3. Camera not outputting a signal
Check the camera is on, in record or standby mode (not playback mode), and the HDMI output is enabled. On some cameras, HDMI output only activates when a cable is connected before the camera is turned on.

4. Wrong resolution or frame rate
In OBS Video Capture Device properties, try setting Resolution to "Device Default" rather than specifying a resolution manually. If your camera outputs 25fps (PAL) and OBS is expecting 30fps (NTSC), this can cause issues.

5. USB power issue
Some USB capture cards require a powered USB port. Try connecting to a different USB port, or use a powered USB hub. Avoid USB extension cables — they can drop voltage.

6. Driver conflict
If the device was previously installed with different drivers, conflicts can occur. Open Device Manager, uninstall the capture device entry completely, unplug and replug, and let Windows reinstall it fresh.

1. Check that audio is embedded in the HDMI signal
HDMI carries both video and audio. If your camera or source is set to output audio via a separate analogue output instead of embedding it in HDMI, the capture card will receive no audio. Check the camera's audio output settings.

2. In OBS — check the Audio Mixer panel
The capture card should appear as a separate audio source in the Audio Mixer at the bottom of OBS. If the meter is not moving, the audio is not being received. If it is moving but you cannot hear it, check the monitor settings — the audio may be being captured but not monitored.

3. In Zoom / Teams — check the microphone setting
In Zoom Settings → Audio → Microphone, change the input device to your capture card. The card carries both video and audio — selecting it as the microphone gives you the embedded audio from your camera.

4. Windows audio routing
Go to Windows Settings → Sound → Input and ensure the capture card is listed. If it is not, the driver may not have installed correctly. Unplug and replug the device.

Dropped frames and lag in streaming have three main categories of cause: encoding performance, network bandwidth and capture card throughput.

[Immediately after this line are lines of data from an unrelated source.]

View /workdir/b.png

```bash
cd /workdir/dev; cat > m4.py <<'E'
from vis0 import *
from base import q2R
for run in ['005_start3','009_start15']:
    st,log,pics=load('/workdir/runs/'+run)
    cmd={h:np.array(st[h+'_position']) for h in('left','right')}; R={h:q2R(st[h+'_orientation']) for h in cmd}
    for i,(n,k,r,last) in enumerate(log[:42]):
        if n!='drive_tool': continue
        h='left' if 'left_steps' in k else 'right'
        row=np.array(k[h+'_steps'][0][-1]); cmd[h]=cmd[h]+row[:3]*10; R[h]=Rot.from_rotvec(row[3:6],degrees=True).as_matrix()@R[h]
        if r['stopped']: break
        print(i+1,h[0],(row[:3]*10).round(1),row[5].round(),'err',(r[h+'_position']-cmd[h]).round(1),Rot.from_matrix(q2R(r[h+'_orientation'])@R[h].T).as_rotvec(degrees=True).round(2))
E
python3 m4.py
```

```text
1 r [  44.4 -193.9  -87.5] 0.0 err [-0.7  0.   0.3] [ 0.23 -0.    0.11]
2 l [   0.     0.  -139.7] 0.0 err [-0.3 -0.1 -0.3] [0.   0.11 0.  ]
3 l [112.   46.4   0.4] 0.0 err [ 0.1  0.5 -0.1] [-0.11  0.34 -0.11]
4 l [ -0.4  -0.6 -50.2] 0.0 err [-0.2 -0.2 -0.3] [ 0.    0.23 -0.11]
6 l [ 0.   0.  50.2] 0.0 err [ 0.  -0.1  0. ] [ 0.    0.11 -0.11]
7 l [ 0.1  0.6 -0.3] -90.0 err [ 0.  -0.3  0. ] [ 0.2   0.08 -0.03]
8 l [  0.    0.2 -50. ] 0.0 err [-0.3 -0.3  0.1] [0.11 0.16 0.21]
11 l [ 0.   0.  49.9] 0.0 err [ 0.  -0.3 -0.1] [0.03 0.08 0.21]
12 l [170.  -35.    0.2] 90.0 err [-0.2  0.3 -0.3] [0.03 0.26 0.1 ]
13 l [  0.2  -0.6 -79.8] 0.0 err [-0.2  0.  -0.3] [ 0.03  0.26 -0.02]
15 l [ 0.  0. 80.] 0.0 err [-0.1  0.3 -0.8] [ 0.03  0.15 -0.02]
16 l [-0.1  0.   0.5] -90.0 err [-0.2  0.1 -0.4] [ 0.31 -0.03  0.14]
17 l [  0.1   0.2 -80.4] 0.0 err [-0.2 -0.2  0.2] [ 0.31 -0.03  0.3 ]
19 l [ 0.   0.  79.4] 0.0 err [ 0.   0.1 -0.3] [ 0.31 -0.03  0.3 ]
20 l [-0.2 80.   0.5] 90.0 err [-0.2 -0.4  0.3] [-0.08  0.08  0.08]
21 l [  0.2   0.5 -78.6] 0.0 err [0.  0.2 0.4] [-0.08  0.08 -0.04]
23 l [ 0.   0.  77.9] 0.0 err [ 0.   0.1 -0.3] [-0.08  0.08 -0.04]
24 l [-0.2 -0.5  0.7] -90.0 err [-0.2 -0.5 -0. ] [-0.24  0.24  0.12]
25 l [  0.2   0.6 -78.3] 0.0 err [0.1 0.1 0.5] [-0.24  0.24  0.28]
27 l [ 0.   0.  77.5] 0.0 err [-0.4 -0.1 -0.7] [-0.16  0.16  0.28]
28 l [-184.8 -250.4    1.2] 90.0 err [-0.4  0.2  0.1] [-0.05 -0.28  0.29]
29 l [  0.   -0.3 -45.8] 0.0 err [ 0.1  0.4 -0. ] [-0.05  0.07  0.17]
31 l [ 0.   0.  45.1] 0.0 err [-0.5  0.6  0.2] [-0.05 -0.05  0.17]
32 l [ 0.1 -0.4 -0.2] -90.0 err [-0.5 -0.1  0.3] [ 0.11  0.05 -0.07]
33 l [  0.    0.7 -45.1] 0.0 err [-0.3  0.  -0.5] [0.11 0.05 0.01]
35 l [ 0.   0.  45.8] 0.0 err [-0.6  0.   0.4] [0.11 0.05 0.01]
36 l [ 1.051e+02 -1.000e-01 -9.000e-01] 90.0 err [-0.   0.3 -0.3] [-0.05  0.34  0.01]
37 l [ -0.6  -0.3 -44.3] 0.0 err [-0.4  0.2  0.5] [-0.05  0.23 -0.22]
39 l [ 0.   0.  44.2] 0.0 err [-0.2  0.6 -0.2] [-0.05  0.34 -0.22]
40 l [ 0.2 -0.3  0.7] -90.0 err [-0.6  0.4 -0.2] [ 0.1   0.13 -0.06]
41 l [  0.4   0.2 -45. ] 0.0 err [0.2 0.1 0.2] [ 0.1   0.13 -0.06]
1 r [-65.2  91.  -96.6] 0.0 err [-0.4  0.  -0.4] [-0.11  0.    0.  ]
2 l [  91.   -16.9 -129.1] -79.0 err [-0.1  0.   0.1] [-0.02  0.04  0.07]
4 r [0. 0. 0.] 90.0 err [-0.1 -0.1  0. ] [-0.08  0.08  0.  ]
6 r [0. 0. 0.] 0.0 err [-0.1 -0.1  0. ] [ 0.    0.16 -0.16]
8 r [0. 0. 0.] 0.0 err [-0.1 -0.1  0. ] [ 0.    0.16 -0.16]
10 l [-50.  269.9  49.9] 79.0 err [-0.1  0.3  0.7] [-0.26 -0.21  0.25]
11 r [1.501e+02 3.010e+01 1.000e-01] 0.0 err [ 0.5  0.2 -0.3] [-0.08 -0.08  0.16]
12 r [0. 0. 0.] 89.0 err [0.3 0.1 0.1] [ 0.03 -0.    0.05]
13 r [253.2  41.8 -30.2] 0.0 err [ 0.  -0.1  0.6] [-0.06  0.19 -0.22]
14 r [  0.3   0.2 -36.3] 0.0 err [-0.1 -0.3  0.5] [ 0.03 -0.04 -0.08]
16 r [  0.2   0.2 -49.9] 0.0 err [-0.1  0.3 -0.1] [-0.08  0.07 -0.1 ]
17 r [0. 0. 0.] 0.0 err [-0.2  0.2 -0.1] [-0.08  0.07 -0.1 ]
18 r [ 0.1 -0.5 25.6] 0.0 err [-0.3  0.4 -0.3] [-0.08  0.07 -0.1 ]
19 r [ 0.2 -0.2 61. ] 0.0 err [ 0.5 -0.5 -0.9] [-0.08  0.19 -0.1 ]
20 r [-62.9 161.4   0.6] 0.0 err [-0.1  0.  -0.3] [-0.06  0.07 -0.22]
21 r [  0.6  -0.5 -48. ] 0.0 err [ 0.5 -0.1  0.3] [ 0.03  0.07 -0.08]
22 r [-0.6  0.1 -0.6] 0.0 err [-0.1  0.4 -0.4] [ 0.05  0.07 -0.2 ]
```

Encoding performance (PC too slow):
If OBS is dropping frames, the PC cannot encode fast enough. Solutions: lower the output resolution (try 720p if you are struggling with 1080p), reduce the bitrate, switch encoding from software (x264) to hardware (NVENC for Nvidia or QuickSync for Intel), or close other applications consuming CPU/GPU.

Network bandwidth (internet too slow):
OBS shows "dropped frames due to network" if your upload speed cannot sustain the streaming bitrate. For 1080p streaming, you need at least 6–8Mbps stable upload. Run a speed test (fast.com) — if your upload is below 10Mbps, reduce the streaming bitrate. Always use a wired Ethernet connection for streaming — WiFi is unreliable for sustained upload.

USB bandwidth (capture card throughput):
USB 3.0 capture cards require a USB 3.0 (blue) port. Connecting to a USB 2.0 port will cause severe frame drops or no signal. Ensure the cable and port are USB 3.0. Avoid USB hubs — connect the capture card directly to the computer.